This may seem minor, but it points toward a lack of close reading that is much needed. For example, Scheer often rails against “data mining,” but he doesn’t distinguish between kinds of data mining. Take Palantir — the CIA-funded, Palo Alto-based corporation that provides analytic services for banks and intelligence agencies alike — which for Scheer is at the core of the new public-private surveillance partnership. Despite its “carefully honed image as a sort of countercultural spy outfit committed to privacy and individual rights,” Palantir has been caught offering to help Bank of America try to discredit the journalist Glenn Greenwald and WikiLeaks.

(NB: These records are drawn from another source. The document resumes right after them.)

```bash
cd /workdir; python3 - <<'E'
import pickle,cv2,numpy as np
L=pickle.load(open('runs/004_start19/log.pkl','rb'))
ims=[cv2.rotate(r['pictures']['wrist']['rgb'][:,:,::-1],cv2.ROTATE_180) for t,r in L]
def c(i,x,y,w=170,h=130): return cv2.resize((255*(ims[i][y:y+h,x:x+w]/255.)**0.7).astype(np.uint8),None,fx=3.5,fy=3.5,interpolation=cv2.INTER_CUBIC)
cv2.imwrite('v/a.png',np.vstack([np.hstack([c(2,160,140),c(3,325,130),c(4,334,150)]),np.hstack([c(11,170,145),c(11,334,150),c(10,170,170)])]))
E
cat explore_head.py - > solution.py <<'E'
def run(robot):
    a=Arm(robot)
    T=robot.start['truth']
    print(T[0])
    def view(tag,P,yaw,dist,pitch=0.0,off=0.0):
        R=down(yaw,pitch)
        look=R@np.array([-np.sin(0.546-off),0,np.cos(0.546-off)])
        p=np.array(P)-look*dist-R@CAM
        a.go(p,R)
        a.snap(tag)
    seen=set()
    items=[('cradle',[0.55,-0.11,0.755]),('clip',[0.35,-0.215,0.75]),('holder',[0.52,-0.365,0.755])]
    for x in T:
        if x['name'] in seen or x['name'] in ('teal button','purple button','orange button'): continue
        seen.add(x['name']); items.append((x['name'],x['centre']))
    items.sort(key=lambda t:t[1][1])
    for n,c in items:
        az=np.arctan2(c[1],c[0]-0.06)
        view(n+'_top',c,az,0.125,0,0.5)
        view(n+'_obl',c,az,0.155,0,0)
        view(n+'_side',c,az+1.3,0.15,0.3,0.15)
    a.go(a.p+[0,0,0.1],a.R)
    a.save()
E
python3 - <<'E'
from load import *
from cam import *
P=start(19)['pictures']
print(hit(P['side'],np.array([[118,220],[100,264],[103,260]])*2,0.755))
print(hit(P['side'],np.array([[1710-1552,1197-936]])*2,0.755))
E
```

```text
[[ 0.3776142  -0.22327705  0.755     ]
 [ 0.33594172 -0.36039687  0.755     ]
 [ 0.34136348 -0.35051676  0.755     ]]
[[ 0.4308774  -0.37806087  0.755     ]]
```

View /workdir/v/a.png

Yet the technology powering Palantir is similar to what PayPal uses to detect financial fraud (Palantir was founded by PayPal alumni). The same technology may be used to find PayPal scofflaws, track remittances to terrorists overseas, or pry into the private lives of journalists. Scheer’s book would have benefited if, like Schneier, he surveyed specific technologies and how they fit into the surveillance economy.

The challenge of confronting our surveillance state is not just in figuring out how to reform it — already a difficult task when fears of terrorism are constantly stoked and a range of public and private actors benefit greatly from our inexorably expanding national security apparatus. We must also learn to interpret it, to understand how, as Schneier writes, “the panopticon is an architecture of social control.” It’s true that power yields nothing without demand. But this is also a new kind of power — an algorithmic bureaucracy through which we all must pass. Without books like “Data and Goliath,” we might not know what to demand.

Silverman is the author of “Terms of Service: Social Media and the Price of Constant Connection.”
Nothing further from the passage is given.